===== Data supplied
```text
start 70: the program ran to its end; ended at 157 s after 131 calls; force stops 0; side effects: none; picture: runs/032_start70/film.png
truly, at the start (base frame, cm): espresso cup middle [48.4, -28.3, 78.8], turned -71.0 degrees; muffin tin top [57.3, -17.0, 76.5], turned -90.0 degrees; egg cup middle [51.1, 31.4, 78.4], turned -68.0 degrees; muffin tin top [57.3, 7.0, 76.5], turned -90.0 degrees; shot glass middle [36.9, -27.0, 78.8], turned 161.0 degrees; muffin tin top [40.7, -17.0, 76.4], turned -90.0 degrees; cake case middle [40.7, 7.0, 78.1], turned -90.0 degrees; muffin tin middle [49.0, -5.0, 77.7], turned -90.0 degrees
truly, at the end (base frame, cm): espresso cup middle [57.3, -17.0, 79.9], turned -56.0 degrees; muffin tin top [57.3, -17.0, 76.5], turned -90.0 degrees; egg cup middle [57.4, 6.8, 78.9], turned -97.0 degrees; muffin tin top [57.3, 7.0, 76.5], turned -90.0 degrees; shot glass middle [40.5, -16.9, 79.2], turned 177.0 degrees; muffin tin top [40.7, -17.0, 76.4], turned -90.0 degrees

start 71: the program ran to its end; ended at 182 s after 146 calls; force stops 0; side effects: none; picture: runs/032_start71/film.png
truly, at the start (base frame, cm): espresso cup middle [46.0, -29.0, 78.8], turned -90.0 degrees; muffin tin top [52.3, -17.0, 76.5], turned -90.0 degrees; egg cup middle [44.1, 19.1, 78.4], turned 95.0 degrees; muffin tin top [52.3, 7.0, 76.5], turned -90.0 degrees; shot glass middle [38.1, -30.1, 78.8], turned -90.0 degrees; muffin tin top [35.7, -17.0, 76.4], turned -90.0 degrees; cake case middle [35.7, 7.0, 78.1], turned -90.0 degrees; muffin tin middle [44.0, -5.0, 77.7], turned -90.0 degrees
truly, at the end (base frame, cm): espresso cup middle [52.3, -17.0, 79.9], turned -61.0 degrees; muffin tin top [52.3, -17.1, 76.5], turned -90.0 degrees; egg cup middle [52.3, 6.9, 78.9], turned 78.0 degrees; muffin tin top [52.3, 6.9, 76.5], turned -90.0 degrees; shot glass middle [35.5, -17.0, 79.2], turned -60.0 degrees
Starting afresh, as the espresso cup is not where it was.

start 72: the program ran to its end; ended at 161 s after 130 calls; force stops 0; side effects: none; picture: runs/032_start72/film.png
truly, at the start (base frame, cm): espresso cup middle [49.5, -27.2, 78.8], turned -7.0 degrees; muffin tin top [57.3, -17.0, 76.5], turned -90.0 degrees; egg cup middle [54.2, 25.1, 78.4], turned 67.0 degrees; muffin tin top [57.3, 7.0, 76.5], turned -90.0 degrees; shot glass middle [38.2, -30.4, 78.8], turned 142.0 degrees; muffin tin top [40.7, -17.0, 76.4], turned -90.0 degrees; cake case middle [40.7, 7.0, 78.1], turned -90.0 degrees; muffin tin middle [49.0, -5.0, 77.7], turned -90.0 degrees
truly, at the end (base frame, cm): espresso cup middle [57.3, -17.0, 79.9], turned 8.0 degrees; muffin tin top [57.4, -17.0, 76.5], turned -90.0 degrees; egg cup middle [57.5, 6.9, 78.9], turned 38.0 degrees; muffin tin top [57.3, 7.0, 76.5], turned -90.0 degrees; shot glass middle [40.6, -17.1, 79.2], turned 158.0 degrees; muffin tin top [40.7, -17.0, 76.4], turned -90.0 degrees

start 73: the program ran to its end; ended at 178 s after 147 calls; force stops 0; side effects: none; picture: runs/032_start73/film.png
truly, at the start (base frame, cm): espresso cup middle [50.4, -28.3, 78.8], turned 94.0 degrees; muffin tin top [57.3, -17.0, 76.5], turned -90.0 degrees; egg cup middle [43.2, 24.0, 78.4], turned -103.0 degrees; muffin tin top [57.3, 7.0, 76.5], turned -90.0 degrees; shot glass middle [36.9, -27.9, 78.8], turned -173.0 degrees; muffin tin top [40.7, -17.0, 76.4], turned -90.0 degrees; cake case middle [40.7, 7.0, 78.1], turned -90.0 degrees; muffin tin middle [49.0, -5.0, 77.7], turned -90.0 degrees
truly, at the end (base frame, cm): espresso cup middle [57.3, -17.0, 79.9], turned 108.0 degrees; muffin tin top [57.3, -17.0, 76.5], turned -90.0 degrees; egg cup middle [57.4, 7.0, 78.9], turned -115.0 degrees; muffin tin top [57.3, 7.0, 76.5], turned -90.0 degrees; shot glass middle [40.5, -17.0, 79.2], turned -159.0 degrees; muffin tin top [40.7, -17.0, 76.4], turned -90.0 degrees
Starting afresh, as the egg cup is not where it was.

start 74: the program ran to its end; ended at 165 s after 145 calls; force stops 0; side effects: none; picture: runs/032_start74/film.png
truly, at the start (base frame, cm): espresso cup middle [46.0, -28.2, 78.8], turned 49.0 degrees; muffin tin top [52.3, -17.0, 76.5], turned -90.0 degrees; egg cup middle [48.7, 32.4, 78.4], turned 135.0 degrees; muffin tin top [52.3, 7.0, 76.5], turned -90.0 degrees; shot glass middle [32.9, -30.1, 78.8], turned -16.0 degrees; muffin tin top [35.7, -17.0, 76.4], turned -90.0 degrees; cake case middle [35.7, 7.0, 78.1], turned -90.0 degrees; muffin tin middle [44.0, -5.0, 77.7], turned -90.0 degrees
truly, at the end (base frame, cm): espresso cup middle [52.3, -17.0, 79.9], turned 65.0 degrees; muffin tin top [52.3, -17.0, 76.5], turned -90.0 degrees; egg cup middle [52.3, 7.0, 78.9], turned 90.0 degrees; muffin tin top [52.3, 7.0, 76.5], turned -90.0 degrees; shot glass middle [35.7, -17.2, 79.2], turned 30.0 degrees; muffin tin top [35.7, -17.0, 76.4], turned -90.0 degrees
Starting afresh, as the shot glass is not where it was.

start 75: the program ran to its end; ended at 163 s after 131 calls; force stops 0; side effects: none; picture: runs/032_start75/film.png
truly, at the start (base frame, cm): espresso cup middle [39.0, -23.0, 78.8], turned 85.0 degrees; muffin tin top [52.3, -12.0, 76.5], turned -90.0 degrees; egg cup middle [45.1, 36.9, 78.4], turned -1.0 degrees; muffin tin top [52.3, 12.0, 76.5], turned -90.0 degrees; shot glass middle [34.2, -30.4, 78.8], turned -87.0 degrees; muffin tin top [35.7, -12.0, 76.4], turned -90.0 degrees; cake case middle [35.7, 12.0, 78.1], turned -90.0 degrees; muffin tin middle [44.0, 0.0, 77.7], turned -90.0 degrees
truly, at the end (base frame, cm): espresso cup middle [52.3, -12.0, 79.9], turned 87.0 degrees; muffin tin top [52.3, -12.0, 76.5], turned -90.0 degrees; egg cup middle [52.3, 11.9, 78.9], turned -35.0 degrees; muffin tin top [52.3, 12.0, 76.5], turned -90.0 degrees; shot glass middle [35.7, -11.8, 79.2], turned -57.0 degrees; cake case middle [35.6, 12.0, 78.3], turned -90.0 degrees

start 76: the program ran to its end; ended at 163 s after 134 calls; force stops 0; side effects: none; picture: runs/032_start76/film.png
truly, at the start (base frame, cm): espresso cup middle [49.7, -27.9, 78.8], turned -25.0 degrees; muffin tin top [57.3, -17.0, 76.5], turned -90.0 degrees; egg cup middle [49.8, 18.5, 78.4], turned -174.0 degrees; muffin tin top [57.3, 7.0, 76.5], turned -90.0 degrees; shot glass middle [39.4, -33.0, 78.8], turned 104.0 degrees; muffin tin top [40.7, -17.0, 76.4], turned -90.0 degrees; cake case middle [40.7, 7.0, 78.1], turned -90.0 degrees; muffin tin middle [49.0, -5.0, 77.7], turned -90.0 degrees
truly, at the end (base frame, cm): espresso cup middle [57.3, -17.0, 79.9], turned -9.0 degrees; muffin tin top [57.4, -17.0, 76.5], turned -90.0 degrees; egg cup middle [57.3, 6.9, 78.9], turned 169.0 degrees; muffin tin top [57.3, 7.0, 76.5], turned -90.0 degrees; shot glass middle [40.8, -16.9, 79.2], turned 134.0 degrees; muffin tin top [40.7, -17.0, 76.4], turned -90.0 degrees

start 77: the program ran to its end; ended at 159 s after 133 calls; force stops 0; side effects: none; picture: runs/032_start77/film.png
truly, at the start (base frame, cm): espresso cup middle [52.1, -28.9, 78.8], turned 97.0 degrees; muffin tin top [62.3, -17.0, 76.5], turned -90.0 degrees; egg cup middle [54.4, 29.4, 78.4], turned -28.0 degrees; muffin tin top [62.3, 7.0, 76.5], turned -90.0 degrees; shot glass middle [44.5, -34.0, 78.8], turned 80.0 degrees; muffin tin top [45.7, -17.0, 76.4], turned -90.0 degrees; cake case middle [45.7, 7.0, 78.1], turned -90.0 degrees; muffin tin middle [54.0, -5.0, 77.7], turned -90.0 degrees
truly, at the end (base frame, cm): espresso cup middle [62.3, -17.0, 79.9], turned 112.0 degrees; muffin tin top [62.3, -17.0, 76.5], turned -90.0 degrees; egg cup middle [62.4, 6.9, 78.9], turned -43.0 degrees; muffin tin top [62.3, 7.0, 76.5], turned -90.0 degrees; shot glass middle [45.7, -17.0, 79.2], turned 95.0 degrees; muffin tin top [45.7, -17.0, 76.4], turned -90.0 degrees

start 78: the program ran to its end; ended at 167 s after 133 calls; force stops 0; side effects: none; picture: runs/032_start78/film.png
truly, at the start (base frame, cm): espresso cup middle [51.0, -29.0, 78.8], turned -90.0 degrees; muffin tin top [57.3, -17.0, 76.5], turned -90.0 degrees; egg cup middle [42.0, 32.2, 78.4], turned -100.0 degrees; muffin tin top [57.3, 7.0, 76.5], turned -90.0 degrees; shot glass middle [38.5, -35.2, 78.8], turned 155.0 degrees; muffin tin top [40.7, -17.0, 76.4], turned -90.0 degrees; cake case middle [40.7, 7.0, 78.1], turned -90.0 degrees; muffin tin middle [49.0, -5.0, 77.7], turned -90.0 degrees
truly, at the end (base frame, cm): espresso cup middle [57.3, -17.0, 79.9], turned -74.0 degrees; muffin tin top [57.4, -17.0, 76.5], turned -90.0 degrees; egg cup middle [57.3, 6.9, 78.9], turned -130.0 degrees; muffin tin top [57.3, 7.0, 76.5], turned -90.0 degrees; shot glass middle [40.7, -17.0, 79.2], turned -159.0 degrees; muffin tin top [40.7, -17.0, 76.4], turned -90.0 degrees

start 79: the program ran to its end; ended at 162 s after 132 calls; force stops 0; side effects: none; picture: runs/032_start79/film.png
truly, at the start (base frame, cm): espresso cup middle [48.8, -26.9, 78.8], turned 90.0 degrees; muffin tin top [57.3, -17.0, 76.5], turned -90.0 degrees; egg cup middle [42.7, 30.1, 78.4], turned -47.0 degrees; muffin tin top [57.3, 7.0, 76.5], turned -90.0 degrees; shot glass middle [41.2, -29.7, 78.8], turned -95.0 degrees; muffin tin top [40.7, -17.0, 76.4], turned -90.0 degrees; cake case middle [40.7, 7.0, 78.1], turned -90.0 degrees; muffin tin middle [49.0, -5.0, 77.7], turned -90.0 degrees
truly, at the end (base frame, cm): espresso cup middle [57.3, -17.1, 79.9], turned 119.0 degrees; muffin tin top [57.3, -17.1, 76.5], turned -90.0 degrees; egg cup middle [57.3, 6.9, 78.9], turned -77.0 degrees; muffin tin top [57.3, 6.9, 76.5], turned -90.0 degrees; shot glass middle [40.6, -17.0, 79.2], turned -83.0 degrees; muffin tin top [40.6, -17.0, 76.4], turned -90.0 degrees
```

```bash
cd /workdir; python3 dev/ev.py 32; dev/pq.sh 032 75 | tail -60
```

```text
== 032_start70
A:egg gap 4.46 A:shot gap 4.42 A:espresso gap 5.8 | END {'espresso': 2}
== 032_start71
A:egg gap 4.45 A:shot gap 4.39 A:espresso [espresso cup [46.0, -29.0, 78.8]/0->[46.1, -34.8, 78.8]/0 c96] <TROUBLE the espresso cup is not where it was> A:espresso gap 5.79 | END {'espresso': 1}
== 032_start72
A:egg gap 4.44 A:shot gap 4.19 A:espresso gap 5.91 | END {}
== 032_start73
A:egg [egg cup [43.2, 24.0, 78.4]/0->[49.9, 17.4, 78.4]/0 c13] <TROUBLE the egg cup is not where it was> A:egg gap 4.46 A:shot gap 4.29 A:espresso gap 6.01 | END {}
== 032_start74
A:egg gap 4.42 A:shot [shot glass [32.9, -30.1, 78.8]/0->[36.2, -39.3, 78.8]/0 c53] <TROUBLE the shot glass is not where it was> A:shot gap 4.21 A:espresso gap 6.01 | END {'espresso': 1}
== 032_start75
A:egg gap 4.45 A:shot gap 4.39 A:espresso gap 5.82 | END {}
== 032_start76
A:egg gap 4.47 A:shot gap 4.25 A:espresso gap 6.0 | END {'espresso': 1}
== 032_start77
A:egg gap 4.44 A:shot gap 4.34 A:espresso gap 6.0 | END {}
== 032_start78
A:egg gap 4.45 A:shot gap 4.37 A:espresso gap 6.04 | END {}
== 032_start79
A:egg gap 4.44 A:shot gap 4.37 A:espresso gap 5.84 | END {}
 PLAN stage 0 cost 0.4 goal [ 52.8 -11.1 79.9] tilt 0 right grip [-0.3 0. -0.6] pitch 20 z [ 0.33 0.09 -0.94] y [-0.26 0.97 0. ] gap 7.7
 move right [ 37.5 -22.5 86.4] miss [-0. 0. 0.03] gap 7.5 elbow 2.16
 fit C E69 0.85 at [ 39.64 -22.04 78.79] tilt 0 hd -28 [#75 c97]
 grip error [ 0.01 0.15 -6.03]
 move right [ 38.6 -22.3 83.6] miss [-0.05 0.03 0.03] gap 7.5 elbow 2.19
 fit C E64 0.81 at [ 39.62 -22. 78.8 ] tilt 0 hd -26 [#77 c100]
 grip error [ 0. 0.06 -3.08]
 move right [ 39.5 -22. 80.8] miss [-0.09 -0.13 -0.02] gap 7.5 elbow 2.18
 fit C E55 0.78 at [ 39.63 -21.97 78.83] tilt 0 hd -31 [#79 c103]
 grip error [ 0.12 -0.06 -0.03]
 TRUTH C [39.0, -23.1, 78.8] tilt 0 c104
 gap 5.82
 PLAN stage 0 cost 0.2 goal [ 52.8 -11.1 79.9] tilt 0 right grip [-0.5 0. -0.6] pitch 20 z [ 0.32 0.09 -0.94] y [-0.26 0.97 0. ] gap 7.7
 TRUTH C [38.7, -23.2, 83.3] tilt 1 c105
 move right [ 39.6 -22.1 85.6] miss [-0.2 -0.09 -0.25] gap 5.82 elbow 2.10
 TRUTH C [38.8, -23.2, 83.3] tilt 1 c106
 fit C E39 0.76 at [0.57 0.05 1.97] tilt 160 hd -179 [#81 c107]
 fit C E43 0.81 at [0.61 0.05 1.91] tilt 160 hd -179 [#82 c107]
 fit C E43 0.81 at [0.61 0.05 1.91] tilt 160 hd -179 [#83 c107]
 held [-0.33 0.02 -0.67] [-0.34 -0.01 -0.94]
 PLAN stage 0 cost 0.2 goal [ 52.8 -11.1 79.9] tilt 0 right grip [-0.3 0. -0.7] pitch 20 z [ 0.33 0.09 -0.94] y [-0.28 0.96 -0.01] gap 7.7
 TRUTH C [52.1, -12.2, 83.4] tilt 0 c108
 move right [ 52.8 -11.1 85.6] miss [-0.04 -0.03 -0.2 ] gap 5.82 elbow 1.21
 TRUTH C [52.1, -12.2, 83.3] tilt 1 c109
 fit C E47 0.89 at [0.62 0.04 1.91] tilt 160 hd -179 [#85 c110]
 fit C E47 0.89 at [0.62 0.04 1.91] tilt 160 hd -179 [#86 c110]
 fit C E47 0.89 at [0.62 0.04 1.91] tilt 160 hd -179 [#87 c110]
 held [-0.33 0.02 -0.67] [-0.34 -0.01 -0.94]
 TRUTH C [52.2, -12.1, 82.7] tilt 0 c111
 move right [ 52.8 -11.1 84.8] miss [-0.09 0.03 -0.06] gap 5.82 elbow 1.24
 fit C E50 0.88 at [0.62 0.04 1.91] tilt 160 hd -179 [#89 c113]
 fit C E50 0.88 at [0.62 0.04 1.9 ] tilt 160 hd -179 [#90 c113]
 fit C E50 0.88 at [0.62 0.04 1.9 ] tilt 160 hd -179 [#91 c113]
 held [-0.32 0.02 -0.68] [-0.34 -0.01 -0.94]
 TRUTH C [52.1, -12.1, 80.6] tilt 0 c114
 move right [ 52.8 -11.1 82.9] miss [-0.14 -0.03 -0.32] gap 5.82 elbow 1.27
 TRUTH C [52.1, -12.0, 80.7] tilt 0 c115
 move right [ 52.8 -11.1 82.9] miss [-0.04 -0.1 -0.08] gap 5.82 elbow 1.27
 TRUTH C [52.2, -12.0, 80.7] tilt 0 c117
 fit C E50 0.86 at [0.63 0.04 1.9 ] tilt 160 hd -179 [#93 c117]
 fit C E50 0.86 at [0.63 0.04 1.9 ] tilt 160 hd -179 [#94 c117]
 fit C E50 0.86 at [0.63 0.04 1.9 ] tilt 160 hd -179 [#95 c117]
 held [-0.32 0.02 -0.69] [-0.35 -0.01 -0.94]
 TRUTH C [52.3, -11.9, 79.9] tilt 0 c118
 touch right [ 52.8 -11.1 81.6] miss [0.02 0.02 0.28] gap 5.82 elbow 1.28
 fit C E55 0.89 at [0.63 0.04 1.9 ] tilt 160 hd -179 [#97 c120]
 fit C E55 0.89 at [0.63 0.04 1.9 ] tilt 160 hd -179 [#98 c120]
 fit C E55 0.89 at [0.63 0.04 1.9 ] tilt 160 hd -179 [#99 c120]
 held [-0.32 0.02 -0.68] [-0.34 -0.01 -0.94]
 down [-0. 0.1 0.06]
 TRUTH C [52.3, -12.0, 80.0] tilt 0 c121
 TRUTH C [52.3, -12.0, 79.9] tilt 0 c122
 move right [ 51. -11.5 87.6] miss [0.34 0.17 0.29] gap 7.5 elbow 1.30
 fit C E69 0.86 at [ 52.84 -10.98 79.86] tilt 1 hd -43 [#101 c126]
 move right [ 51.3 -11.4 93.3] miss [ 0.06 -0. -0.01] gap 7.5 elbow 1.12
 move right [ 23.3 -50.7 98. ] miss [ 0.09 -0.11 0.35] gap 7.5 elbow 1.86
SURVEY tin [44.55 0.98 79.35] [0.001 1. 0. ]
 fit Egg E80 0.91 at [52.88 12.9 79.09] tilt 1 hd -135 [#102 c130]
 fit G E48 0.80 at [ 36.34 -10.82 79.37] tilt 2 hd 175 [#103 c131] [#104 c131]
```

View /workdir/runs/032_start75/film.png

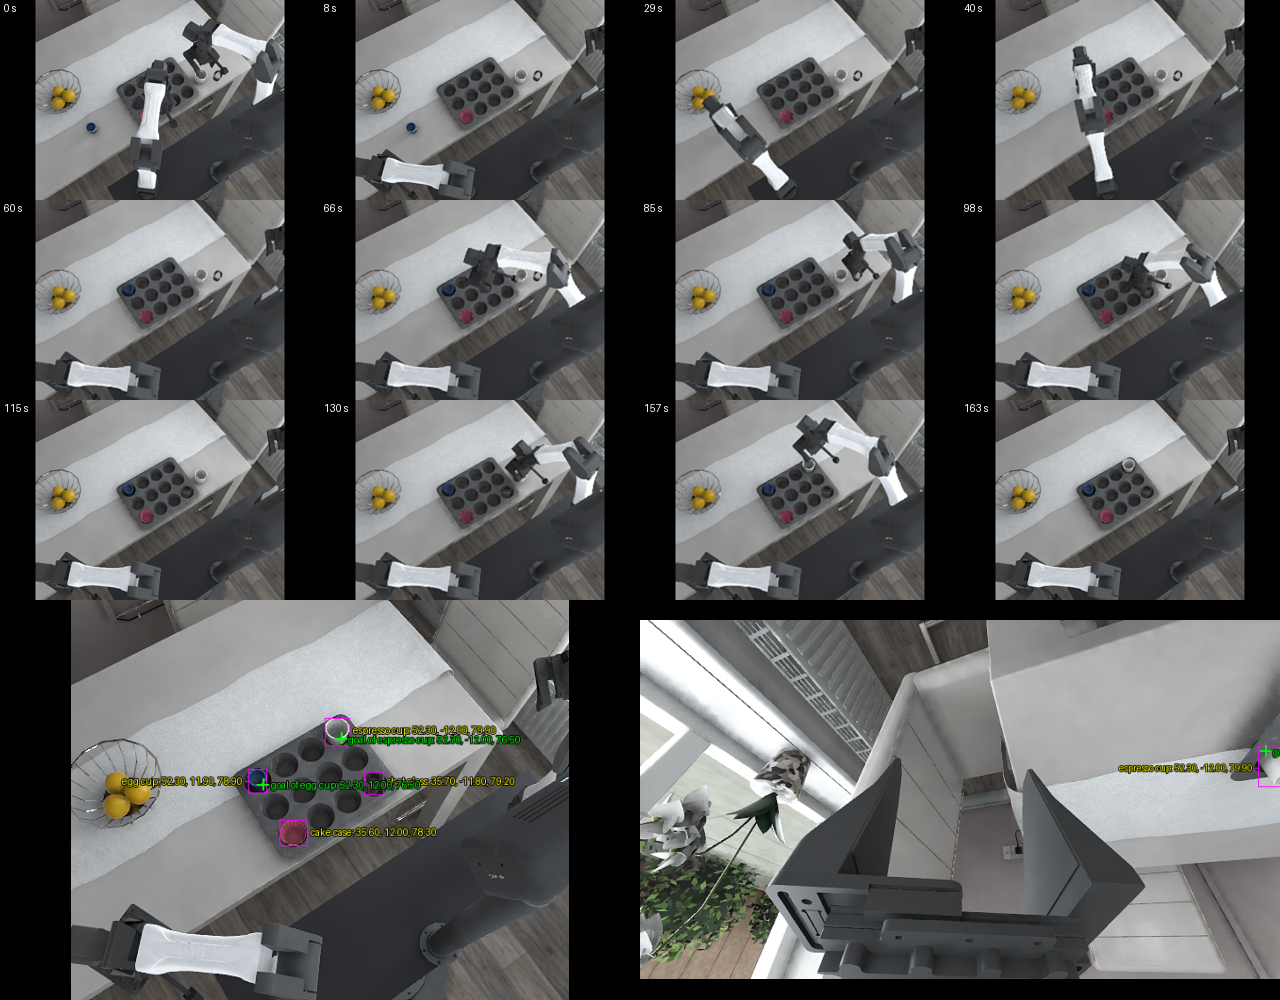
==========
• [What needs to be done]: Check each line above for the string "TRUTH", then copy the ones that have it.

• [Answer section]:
 TRUTH C [39.0, -23.1, 78.8] tilt 0 c104
 TRUTH C [38.7, -23.2, 83.3] tilt 1 c105
 TRUTH C [38.8, -23.2, 83.3] tilt 1 c106
 TRUTH C [52.1, -12.2, 83.4] tilt 0 c108
 TRUTH C [52.1, -12.2, 83.3] tilt 1 c109
 TRUTH C [52.2, -12.1, 82.7] tilt 0 c111
 TRUTH C [52.1, -12.1, 80.6] tilt 0 c114
 TRUTH C [52.1, -12.0, 80.7] tilt 0 c115
 TRUTH C [52.2, -12.0, 80.7] tilt 0 c117
 TRUTH C [52.3, -11.9, 79.9] tilt 0 c118
 TRUTH C [52.3, -12.0, 80.0] tilt 0 c121
 TRUTH C [52.3, -12.0, 79.9] tilt 0 c122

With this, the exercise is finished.